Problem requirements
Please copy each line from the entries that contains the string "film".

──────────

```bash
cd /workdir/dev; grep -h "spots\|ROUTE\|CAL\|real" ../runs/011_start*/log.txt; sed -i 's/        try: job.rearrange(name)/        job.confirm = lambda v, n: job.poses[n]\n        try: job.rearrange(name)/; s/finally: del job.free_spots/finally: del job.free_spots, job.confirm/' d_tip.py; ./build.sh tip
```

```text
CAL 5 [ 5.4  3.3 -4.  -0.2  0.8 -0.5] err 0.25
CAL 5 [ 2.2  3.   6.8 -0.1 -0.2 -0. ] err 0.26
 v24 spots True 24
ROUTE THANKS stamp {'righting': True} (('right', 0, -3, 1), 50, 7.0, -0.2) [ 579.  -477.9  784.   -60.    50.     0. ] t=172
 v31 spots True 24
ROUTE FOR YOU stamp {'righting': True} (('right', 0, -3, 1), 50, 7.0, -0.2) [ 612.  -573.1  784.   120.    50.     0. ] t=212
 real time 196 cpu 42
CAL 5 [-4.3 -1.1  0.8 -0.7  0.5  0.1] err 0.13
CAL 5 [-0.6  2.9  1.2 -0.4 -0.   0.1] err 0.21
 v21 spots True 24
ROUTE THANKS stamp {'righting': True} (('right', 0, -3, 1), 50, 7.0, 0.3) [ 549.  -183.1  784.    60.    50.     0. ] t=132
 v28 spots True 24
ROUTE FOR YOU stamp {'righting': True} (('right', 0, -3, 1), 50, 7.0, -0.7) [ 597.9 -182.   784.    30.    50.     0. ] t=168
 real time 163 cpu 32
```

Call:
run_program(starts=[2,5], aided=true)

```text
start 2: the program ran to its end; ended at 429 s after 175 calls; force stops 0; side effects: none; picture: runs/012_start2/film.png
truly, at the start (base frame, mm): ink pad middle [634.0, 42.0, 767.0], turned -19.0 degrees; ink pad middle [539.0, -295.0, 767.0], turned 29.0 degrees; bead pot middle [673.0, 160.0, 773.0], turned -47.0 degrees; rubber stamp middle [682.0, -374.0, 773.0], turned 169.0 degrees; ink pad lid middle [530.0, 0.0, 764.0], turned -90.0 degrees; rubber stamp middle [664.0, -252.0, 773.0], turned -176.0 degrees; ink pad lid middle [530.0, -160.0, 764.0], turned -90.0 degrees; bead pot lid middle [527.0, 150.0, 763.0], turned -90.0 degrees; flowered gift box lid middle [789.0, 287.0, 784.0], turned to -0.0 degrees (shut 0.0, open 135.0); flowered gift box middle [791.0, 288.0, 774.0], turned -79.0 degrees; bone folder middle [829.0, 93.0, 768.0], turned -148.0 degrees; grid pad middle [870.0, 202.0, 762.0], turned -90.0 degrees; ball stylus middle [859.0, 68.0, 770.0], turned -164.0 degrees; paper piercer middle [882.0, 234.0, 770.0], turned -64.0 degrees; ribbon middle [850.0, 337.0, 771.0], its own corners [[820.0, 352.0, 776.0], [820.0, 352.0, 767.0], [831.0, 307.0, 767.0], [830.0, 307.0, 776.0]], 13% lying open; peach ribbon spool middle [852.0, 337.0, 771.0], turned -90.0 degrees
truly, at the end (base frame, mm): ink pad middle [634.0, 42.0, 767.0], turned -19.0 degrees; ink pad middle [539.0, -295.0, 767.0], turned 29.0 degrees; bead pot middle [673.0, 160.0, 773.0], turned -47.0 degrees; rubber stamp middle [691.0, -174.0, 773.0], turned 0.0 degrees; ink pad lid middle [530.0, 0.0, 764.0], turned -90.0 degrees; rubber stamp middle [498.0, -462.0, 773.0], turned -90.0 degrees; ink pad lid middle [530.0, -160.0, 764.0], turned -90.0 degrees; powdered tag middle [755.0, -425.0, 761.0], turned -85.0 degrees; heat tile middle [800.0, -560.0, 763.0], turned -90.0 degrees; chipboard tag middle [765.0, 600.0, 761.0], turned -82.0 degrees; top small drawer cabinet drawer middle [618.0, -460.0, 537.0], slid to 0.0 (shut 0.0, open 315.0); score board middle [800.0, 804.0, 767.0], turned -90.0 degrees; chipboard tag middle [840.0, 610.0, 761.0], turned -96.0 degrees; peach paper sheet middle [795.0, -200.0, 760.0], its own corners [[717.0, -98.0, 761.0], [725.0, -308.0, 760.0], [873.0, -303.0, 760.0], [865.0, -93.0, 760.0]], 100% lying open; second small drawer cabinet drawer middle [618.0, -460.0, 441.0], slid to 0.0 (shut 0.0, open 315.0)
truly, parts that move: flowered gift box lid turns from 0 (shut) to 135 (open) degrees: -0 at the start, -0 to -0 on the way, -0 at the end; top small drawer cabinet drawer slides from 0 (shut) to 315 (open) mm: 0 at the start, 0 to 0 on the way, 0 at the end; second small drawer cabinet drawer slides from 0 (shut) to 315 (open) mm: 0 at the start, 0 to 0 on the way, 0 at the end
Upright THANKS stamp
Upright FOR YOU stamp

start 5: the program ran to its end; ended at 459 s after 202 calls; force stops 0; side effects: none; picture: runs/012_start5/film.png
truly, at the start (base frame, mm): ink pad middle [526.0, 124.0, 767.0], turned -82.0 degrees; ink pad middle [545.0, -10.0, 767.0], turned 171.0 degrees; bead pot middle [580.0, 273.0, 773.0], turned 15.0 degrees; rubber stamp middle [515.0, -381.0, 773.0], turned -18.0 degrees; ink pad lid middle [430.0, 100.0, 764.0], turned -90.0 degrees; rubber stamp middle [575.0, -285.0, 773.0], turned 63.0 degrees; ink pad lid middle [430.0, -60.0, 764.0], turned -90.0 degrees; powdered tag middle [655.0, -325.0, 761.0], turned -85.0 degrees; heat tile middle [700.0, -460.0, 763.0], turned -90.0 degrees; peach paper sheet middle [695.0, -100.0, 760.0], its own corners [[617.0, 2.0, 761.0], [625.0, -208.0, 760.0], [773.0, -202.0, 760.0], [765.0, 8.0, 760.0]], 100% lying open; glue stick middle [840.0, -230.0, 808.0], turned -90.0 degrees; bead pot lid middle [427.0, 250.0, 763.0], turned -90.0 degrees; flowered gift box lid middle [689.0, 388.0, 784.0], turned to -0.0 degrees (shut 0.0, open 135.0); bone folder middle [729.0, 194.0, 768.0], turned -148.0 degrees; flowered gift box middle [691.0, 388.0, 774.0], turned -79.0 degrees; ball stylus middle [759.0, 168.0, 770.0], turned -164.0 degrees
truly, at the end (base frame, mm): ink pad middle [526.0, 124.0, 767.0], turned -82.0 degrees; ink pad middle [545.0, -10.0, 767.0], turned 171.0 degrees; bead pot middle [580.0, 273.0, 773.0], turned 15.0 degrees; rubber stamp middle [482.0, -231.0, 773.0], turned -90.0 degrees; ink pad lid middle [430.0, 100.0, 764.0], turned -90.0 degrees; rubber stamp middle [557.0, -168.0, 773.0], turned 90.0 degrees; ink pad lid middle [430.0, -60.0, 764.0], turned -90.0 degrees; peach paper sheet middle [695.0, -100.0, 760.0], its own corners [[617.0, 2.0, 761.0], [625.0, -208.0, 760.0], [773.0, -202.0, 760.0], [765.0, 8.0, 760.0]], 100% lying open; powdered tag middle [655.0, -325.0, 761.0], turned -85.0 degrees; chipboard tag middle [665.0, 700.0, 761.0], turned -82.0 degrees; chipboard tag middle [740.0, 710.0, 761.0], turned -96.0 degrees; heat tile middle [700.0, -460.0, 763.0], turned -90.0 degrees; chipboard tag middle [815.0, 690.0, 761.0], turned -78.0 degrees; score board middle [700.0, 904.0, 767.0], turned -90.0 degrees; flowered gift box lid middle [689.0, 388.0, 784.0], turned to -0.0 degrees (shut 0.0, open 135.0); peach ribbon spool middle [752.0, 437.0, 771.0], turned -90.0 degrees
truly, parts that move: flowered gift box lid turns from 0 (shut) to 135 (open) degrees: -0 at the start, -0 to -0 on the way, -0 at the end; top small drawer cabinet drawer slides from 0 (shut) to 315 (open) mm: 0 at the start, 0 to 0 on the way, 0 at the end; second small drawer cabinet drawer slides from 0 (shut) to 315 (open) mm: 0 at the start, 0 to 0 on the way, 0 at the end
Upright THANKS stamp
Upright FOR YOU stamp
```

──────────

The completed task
start 2: the program ran to its end; ended at 429 s after 175 calls; force stops 0; side effects: none; picture: runs/012_start2/film.png
start 5: the program ran to its end; ended at 459 s after 202 calls; force stops 0; side effects: none; picture: runs/012_start5/film.png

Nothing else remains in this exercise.